Сейчас уже не посмотришь. Услышать еще можно – правда, запись все время как-то странно скачет. Дело в том, что к семьдесят пятому году песни наши у продвинутых владельцев магнитофонов на пленке уже попадались, а вот с нашими изображениями дело обстояло хуже – никто не знал, как мы выглядим. Поэтому, когда «Машина времени» появилась в кадре (мы на этом жутко настаивали – не чтобы нас в кино показали, а просто потому, что предыдущую песню играла группа «Аракс», поэтому всем должно было быть ясно, что вот они положили инструменты, а пришли мы. Нам это казалось страшно важным – представляю, как мы достали Георгия Николаевича!), нас можно было рассмотреть. Недолго – план длился секунды три. Конечно, ушлые киномеханики бросились вырезать себе каждый по кадрику с «Машиной» – девушкам дарить, и вообще. И очень скоро этот план из всех копий исчез – начисто. И песенка в этом месте судорожно прыгает, можно сделать вывод, что в 1975 году никакого раздражающего фактора для советской власти «Машина» еще не представляла – а то хрен бы мы там вообще оказались.

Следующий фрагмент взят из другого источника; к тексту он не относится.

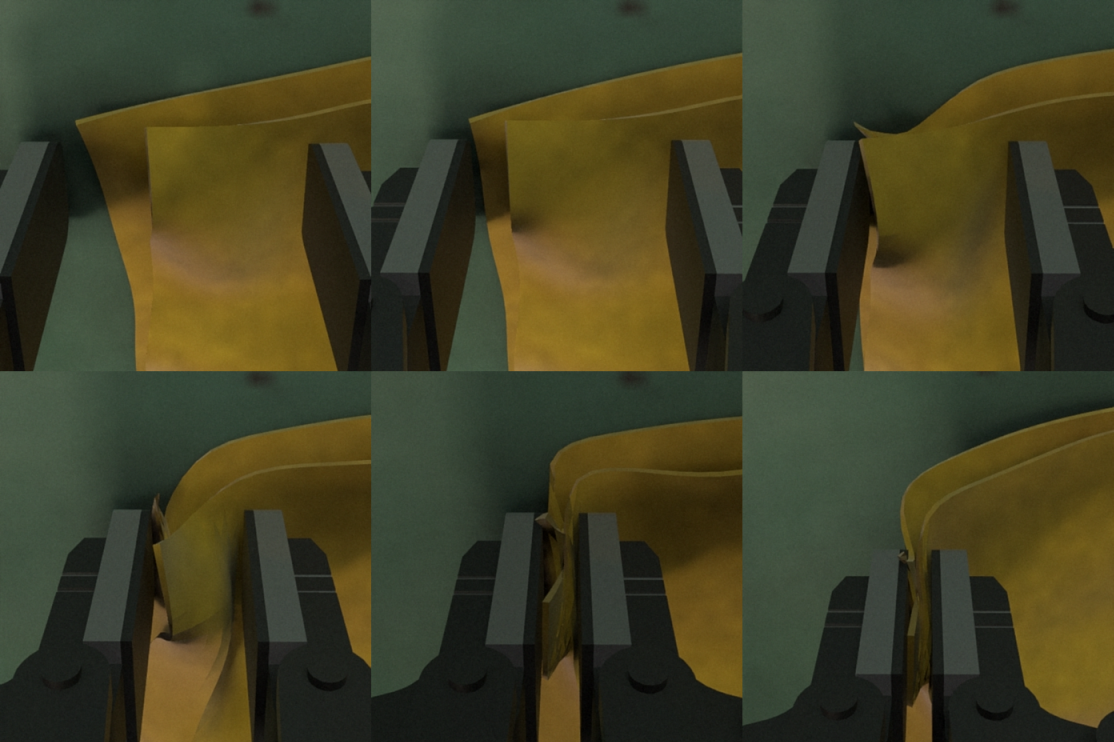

Альянс с Дегтярюком мирно закончился сам собой где-то через полгода – кажется, Игорек ушел в «Арсенал» к Козлову. Вернулся Кутиков из «Високосного лета», и некоторое время мы играли в составе: я – Кутиков – Кавагое – Лешка Романов. Продлилось это до лета семьдесят пятого года – все было хорошо, и все же что-то не получалось, не чувствовал себя в своей тарелке Лешка, хотя ни он, ни мы не могли понять, почему, собственно. Мы пытались сделать несколько его песен, а мои он пел как-то не так – во всяком случае, мне так казалось. И еще одно обстоятельство: музыка на всех нас, видимо, действовала по-разному, нас она, например, приучила к невероятной дисциплине. Я даже не помню, чтобы кто-то опоздал на репетицию хотя бы на пять минут. А у Лешки это не выходило – в конце концов он пропал дня на два, я поехал к нему, долго плутал в потемках Теплого Стана, застал его дома, состоялся какой-то мутный разговор, из которого получалось, что он никак не может почувствовать свое место в нашей команде, – и мы расстались друзьями.
Память моя дает сбои, и этот кусок нашей жизни я почти не помню. А между тем группа существовала, мы писали новые песни, постоянно играли на сейшенах, и известность наша росла.
Сейшены происходили по налаженной схеме: кто-то из устроителей звонил мне, сообщалась дата, место и условия оплаты. Платили тогда немного – от ста до двухсот рублей на команду. Часа за два до начала мы собирались на базе – тогда это был клуб швейной фабрики «Красная роза» – и ловили автобус или «рафик». Транспортные услуги обходились в пять-десять рублей. Мы забрасывали наш аппарат в транспортное средство и ехали на место. Помню басовую колонку немыслимых размеров с портретом тогдашнего звукорежиссера Саши Катамахина прямо на фасаде. Она постоянно не влезала в автобусную дверь, и однажды мы в отчаянии отпилили от нее верхнюю часть прямо в процессе погрузки на глазах у изумленного водителя.
Сейшены устраивались в институтах, домах культуры, особой любовью пользовалась «кормушка» – крохотная студенческая кофейня в районе Каширки. Была она очень маленькая, денег там платили совсем ничего, но было там на редкость уютно и надежно: студенты сами заправляли всеми делами, и сейшены у нас практически не срывались. О других местах сказать этого было нельзя.
Итак, мы приезжали на точку и затаскивали аппарат внутрь, продираясь через толпу, – слух о сейшене летел впереди нас, и проворная московская система спешила попасть внутрь до того момента, когда дружинники в повязках начнут проверять билеты. Билет являл собой обыкновенную открытку с какой-нибудь новогодней чепухой на лицевой стороне и самодельной печаткой на обратной. Почти всегда находился умник, который накануне изготавливал такую печатку (благо дело было нехитрое), и количество билетов удваивалось.